A shipmaster, if he has been able to put aside a fair amount of money from his earnings and his share of prize monies, may at some time p48begin to consider critically the lot of his employer. He sees the owner of his ship as a merchant who is always at home, who visits the quarter-deck of his ships only when the weather is fair and a voyage has been safely completed. He is able to sleep clear through a night, undisturbed by shifting winds or changes in the weather. The merchant is accustomed to profits of ten to a hundred per cent and more for doing nothing but issue orders to buy things and to sell things. His profits from a single cargo may be as much as a shipmaster's earnings for half a lifetime. He proves that money is the seed from which money grows. He is a respected, if not particularly esteemed, member of the community. When all of the advantages are added together, the lot of the merchant seems to approach, at the very least, a sinecure. When this line of thinking engages the mind of a prosperous shipmaster, he is well on his way to becoming a merchant.
While he was sailing for the Caldwell brothers, Tom bought shares in vessels and cargoes whenever he had the money and the opportunity.1 After his last voyage in the St. James, he put all the money he could spare in the business house of Randall and Company.
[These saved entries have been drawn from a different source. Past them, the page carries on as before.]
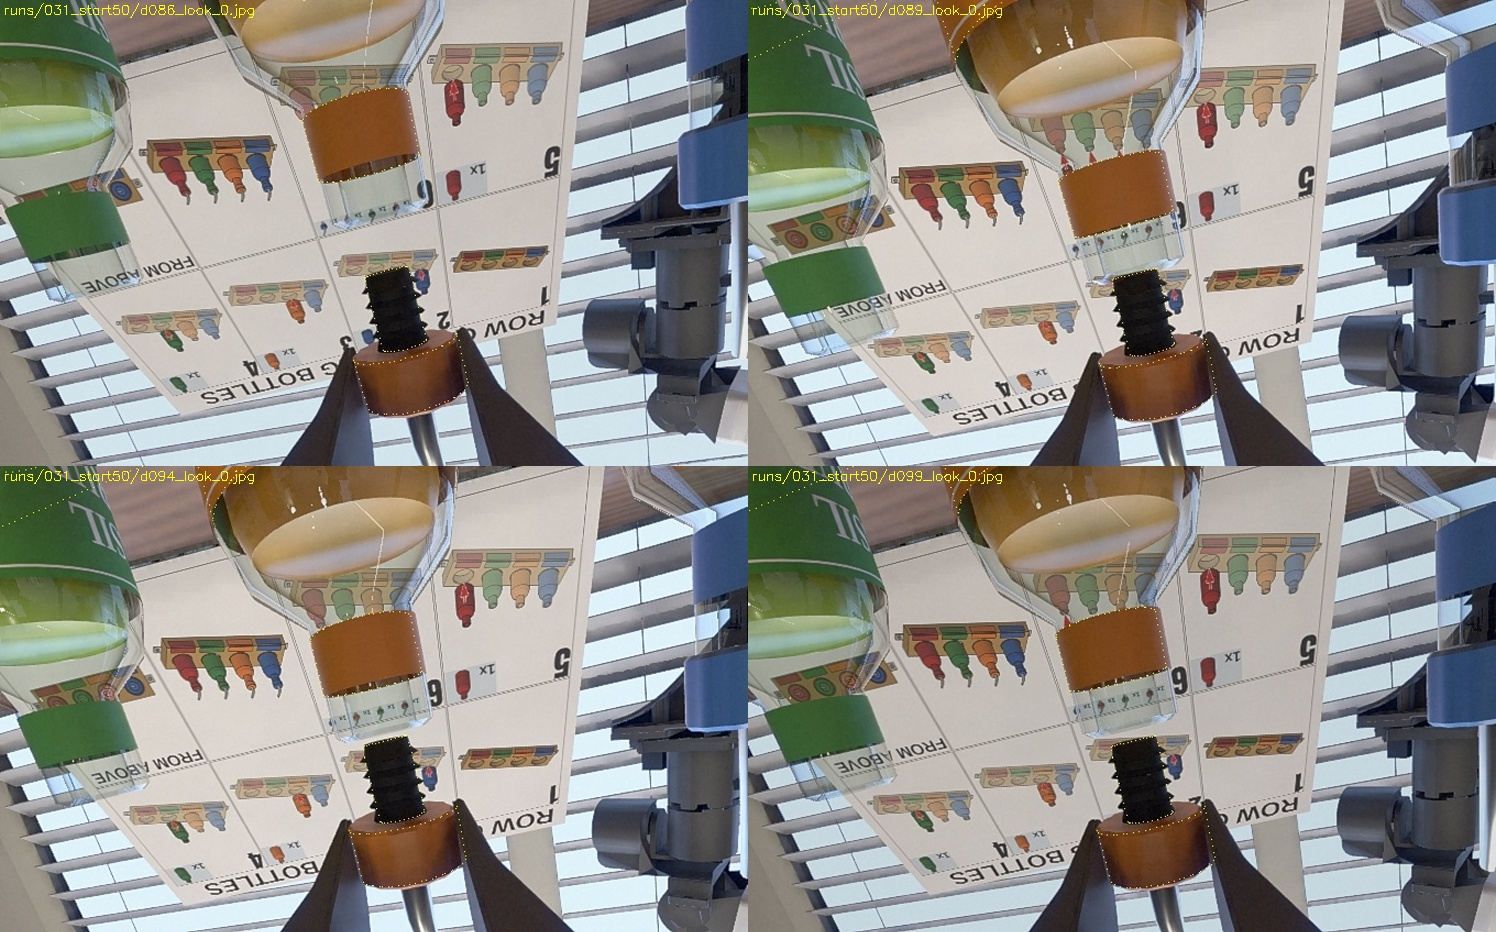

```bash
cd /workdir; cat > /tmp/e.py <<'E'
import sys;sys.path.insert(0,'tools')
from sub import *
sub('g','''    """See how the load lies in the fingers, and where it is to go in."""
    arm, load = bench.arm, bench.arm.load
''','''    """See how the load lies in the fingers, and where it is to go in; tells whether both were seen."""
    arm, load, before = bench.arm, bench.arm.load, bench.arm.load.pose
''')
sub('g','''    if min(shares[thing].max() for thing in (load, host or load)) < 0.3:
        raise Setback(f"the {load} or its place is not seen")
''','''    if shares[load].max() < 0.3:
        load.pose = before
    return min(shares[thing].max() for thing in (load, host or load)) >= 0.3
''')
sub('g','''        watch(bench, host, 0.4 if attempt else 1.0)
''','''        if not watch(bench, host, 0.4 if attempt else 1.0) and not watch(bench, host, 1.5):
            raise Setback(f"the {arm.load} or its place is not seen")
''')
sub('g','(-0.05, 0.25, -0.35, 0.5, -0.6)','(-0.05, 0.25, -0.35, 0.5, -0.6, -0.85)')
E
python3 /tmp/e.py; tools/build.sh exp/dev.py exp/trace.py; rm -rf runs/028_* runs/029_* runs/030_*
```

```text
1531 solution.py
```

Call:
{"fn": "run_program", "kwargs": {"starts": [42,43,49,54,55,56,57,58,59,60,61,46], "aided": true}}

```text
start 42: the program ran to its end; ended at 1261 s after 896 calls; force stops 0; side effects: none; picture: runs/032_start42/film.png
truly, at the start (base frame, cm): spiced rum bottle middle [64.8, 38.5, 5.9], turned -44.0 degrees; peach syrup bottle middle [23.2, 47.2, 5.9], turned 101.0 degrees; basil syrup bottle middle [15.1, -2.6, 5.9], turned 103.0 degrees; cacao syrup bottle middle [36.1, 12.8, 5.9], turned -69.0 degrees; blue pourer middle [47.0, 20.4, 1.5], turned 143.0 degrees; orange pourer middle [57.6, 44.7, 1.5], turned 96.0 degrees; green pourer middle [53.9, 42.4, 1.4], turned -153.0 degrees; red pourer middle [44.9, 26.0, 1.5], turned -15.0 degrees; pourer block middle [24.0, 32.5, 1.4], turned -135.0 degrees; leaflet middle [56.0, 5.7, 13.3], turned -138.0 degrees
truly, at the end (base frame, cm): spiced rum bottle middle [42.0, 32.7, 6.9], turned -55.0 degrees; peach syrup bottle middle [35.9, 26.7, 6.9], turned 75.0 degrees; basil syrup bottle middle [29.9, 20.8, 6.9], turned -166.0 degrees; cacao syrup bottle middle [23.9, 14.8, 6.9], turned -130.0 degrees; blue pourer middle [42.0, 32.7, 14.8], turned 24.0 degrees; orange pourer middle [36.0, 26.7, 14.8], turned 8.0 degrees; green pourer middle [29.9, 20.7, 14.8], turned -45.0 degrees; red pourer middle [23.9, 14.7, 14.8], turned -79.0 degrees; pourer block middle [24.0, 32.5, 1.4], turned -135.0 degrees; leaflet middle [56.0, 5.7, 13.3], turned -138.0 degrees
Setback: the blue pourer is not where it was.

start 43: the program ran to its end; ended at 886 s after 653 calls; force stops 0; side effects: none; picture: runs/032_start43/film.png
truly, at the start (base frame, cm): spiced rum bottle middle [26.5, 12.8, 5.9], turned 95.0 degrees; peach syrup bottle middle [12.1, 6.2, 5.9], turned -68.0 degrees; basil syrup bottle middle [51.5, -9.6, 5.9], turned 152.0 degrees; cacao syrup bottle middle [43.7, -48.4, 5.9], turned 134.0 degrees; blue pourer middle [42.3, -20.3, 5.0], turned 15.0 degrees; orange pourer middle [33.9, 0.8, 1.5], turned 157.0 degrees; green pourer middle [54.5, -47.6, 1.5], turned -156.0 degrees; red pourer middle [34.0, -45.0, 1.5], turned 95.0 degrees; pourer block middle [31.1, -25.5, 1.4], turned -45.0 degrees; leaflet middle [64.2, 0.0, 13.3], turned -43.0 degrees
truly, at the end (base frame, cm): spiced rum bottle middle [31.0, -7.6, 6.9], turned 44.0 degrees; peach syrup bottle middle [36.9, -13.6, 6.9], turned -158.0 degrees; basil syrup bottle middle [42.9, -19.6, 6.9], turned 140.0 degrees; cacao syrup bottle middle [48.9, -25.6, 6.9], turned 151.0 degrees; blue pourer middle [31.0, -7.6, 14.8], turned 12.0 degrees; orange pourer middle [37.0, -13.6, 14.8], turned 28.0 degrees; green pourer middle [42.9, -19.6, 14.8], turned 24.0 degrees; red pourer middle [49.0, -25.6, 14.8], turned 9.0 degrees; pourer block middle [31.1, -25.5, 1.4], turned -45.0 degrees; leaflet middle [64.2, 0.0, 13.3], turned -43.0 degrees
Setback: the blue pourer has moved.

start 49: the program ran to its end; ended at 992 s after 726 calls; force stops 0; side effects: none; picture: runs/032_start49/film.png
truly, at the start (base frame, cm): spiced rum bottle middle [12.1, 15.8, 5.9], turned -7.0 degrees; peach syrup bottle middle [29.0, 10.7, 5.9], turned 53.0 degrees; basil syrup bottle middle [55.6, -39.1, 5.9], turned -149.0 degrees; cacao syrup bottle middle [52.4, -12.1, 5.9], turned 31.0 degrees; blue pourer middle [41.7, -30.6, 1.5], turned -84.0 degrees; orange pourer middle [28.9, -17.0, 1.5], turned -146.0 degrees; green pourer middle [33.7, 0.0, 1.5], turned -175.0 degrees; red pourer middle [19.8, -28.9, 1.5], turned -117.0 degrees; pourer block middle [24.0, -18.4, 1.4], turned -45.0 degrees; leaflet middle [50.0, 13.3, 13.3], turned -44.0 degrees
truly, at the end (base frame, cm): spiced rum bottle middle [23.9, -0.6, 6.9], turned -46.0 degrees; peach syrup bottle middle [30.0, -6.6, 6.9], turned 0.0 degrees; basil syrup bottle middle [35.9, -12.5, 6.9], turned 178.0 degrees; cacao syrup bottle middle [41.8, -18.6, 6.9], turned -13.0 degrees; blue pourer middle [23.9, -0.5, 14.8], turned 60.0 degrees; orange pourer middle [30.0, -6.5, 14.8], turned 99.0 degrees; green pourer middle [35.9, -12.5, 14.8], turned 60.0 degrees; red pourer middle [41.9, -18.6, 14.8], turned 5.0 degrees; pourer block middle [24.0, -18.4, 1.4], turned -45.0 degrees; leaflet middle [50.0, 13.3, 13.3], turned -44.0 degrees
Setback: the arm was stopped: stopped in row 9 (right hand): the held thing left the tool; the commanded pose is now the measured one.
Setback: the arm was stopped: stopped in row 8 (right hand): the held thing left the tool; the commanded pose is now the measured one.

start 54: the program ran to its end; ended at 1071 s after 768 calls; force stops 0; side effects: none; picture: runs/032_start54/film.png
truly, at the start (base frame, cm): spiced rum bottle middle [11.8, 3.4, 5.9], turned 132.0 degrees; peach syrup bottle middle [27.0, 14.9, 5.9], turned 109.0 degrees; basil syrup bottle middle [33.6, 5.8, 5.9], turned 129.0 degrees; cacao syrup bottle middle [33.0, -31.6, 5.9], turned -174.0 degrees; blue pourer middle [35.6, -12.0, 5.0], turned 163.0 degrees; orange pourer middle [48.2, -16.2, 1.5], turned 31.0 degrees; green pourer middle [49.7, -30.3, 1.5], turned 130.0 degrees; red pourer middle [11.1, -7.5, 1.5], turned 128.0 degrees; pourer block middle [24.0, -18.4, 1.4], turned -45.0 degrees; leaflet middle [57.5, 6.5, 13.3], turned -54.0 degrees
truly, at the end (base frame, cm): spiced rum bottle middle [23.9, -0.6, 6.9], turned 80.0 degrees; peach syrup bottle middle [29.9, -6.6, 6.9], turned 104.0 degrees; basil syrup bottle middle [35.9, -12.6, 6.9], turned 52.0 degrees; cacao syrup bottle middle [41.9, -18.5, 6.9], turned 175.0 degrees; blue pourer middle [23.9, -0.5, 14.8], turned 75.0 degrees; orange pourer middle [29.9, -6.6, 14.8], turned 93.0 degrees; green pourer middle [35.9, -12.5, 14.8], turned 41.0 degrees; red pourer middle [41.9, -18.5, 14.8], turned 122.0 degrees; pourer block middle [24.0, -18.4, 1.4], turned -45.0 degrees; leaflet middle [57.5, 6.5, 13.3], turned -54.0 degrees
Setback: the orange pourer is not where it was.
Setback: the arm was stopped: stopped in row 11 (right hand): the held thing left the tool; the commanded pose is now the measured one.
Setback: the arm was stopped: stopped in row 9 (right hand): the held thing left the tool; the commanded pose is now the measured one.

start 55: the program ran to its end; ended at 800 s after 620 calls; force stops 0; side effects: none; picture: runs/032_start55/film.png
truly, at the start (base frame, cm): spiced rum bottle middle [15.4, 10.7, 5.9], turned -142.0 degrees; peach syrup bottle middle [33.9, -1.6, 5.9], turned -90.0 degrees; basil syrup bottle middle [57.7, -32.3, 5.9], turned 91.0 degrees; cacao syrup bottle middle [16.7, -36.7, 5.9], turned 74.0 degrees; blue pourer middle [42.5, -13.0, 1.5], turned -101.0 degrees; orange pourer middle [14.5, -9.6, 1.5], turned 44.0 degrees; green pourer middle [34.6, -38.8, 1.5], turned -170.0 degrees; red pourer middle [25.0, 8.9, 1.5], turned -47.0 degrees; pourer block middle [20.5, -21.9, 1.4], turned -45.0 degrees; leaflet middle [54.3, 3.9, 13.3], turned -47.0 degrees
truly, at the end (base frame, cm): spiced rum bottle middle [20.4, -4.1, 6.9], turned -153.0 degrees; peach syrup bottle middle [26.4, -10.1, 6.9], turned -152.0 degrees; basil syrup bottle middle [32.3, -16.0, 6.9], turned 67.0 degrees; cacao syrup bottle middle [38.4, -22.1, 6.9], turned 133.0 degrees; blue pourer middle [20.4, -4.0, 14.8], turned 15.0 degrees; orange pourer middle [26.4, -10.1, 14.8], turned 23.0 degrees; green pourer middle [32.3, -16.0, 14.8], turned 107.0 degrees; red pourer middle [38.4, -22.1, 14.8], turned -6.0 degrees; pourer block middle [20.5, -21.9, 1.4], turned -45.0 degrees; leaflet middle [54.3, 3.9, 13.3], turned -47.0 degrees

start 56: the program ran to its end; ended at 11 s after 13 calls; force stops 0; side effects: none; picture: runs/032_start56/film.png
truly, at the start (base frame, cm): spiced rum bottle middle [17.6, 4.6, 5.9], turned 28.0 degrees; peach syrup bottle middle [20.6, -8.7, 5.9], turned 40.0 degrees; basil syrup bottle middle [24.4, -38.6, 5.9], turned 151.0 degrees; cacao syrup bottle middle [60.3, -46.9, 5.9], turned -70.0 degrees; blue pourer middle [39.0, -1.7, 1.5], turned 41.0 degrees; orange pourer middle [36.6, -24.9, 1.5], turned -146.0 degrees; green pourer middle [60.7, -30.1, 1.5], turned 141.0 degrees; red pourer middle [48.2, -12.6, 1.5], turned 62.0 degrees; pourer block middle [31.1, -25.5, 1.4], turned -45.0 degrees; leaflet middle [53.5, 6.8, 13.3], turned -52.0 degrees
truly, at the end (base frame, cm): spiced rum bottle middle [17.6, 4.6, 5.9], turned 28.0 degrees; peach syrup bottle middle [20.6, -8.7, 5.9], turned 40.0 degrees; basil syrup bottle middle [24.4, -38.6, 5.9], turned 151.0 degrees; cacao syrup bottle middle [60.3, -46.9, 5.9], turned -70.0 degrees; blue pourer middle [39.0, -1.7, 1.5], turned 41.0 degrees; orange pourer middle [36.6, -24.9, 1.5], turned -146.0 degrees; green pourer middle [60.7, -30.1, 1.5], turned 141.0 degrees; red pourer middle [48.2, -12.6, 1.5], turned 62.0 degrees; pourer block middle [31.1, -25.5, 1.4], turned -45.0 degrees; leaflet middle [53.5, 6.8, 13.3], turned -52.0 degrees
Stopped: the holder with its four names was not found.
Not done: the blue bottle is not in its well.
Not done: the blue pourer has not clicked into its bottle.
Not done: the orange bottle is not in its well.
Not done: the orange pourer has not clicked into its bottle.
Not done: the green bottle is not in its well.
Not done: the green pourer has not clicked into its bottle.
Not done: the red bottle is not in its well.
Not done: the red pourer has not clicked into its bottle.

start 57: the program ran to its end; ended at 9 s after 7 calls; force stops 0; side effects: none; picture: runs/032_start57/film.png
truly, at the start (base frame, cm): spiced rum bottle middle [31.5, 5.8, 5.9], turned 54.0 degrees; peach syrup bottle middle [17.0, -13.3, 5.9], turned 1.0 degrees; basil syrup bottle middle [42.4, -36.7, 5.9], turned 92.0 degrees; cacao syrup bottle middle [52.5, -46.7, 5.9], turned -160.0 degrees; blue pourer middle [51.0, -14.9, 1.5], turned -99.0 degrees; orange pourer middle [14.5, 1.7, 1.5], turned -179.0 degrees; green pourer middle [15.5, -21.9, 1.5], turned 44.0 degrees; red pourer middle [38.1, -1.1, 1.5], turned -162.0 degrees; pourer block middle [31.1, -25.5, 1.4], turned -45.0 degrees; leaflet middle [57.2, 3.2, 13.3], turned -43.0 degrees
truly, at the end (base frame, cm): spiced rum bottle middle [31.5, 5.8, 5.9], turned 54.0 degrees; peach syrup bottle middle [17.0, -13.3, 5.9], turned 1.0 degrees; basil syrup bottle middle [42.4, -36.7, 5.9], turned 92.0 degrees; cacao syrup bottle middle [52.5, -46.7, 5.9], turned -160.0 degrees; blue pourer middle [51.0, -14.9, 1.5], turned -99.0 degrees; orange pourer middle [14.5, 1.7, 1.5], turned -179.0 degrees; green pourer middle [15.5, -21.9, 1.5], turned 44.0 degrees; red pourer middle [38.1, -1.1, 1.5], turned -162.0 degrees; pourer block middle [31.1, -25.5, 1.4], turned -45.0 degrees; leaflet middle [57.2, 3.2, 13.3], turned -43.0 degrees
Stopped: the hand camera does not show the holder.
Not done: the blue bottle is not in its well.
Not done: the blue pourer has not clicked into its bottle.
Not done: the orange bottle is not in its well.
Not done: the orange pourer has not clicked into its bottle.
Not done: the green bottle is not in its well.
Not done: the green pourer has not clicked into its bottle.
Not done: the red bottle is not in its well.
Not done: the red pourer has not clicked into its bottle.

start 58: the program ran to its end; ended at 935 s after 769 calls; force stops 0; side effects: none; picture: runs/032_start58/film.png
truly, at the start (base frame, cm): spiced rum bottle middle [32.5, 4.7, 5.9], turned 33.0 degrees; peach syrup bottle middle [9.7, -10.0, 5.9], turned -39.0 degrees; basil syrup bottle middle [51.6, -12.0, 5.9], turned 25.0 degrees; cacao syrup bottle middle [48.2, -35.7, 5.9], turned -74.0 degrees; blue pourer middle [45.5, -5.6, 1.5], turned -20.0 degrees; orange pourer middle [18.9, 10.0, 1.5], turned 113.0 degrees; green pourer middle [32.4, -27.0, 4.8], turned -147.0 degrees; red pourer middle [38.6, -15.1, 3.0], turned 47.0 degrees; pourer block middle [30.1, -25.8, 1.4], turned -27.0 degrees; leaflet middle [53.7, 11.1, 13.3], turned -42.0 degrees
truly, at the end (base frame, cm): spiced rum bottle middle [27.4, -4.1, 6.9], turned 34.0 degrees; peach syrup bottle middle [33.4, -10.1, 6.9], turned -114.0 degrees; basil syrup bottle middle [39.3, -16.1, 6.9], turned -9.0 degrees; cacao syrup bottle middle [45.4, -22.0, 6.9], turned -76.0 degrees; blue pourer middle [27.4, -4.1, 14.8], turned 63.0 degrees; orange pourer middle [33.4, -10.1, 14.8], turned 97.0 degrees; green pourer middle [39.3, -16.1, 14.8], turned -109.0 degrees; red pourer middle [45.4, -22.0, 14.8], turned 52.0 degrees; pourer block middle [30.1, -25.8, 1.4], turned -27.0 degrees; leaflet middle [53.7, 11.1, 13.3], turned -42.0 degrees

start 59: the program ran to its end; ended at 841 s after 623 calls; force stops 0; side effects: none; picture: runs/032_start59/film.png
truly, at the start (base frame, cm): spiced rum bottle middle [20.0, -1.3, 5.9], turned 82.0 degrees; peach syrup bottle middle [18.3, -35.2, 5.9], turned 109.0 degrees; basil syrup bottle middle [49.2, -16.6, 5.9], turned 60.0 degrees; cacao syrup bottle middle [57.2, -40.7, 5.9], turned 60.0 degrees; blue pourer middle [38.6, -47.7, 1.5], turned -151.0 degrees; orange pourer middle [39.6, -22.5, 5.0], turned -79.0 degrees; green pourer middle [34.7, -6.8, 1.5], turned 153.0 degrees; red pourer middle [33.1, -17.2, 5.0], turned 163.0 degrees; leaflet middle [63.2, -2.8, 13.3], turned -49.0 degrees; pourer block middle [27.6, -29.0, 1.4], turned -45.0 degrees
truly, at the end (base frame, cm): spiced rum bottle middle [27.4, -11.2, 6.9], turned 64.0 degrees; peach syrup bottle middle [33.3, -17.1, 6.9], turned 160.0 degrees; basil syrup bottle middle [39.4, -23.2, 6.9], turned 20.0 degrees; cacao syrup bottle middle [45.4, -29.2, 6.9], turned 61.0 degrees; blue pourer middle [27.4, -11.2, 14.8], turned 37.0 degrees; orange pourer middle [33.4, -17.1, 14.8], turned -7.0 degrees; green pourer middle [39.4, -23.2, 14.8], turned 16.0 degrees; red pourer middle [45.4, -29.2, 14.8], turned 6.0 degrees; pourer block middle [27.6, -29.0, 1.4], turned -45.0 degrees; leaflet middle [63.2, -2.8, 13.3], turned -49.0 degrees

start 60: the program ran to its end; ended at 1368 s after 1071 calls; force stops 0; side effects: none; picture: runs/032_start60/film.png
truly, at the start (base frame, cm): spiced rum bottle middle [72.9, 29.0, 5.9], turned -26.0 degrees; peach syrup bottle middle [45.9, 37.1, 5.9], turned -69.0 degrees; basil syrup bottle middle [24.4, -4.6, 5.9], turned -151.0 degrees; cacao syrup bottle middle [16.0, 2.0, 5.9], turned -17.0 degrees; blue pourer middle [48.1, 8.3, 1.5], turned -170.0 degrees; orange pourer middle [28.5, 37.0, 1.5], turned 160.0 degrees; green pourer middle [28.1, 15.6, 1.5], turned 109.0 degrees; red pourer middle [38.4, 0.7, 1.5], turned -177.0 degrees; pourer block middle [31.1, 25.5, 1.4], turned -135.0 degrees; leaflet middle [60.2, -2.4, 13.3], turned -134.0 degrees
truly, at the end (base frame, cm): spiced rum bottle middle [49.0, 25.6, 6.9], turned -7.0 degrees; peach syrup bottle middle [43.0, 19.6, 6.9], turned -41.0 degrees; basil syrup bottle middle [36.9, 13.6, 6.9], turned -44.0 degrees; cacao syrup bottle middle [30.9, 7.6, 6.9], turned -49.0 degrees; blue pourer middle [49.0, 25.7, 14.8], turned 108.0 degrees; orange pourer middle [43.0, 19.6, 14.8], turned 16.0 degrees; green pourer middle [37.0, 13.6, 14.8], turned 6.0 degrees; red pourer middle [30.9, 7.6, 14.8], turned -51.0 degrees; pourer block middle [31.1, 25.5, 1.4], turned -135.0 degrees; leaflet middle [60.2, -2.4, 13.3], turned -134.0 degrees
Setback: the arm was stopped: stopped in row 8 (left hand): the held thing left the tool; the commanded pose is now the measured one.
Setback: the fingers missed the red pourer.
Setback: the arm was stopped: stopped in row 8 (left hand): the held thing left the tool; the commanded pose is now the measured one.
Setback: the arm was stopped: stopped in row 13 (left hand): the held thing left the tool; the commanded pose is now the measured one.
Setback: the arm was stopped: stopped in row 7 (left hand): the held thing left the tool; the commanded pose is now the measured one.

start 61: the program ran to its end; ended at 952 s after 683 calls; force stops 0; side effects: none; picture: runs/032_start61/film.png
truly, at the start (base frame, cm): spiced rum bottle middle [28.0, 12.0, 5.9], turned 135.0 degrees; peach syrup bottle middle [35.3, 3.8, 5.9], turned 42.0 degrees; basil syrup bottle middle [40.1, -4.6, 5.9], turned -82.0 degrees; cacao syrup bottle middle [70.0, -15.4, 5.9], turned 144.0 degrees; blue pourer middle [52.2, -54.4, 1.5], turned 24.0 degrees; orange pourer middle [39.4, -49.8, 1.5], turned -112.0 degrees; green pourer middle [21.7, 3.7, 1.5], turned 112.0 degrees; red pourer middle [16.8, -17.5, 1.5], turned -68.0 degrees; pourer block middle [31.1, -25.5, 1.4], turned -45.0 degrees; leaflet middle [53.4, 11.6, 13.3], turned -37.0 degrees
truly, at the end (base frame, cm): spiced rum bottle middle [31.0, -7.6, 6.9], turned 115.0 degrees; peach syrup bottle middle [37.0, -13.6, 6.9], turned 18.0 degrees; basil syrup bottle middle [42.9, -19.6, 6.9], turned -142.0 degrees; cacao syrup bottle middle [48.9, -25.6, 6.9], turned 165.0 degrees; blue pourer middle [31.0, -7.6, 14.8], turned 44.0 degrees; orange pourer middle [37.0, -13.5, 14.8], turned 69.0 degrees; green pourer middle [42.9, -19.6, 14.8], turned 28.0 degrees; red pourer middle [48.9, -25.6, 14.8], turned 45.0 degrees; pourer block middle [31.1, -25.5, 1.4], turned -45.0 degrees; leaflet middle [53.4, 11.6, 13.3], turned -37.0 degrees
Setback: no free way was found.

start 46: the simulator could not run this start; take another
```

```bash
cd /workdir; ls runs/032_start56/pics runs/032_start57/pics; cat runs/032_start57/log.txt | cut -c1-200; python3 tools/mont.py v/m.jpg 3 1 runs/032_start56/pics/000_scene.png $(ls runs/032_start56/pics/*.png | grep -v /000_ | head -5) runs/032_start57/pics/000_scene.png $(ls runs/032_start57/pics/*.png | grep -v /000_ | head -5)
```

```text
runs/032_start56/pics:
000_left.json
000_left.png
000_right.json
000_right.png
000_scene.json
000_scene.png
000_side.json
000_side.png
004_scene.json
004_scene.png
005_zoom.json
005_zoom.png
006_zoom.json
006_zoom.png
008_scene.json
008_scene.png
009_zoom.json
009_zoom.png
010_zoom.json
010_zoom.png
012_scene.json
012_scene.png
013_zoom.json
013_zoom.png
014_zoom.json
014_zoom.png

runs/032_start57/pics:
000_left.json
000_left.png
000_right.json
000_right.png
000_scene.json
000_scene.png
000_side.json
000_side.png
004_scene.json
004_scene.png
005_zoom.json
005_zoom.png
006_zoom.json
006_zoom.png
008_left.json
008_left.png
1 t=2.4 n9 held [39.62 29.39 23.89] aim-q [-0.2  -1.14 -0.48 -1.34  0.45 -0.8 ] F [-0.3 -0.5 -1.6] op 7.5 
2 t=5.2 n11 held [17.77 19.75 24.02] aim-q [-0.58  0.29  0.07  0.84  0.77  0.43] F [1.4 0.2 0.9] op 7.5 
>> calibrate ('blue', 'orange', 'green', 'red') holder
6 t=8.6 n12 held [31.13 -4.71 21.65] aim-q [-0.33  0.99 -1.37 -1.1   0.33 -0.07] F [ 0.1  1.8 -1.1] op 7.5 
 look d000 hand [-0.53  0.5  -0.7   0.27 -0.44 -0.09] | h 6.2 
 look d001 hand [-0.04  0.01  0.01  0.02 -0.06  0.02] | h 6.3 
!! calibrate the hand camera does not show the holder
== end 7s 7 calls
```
During a hot Philadelphia summer he attended closely to the task of fitting and sending out a small schooner, the Harlequin, owned by Randall and Truxtun,2 and he looked out for the owners' interest in a new ship being built for the two of them in Joshua Humphreys' shipyard.
In September, 1782, the schooner Harlequin was captured in Delaware Bay by refugee galleys.3 That venture was, therefore, a dead loss. When the new ship was ready for sea, there would be perhaps enough business to keep Randall occupied in Philadelphia, but Tom could be spared nicely. He could assume one more command.
The Commerce, a square-sterned ship of one hundred and fifty tons burden, made one voyage to the West Indies under the auspices of the house of Randall and Company. That was voyage enough, however, to get Tom involved in another sea fight.
While sailing near the Virgin Islands in company with two smaller vessels from Philadelphia, he was attacked by two enemy privateers, a brig and a copper-bottomed schooner, each mounting fourteen guns. The action was close — at some thirty yards, severe — and lasted for about twenty minutes. Tom broke off the engagement when two more enemy vessels came up to join battle. By that time the two American vessels accompanying him had had time to run for safety into a nearby port. The enemy's vessels were badly shattered; their p49losses of men totaled fifteen killed and twenty-four wounded. Tom had one man killed and two wounded.4
For this action Tom and his crew were publicly applauded by the masters of the other American vessels. They, with their owners, sent Tom a "tribute of our thanks . . . for your gallant and disinterested conduct in engaging two privateers off Tortola, on the 14th of November, of superior force, in order to preserve these vessels from capture."
"Gentlemen," Tom replied, "nothing gives me more sincere satisfaction than to have it in my power to render any service to my fellow-citizens, more especially when I can at the same time check the common enemy."5 There is a hint of pompousness here; but pompous or not, Tom Truxtun never hesitated to fight when to fight seemed the right thing to do.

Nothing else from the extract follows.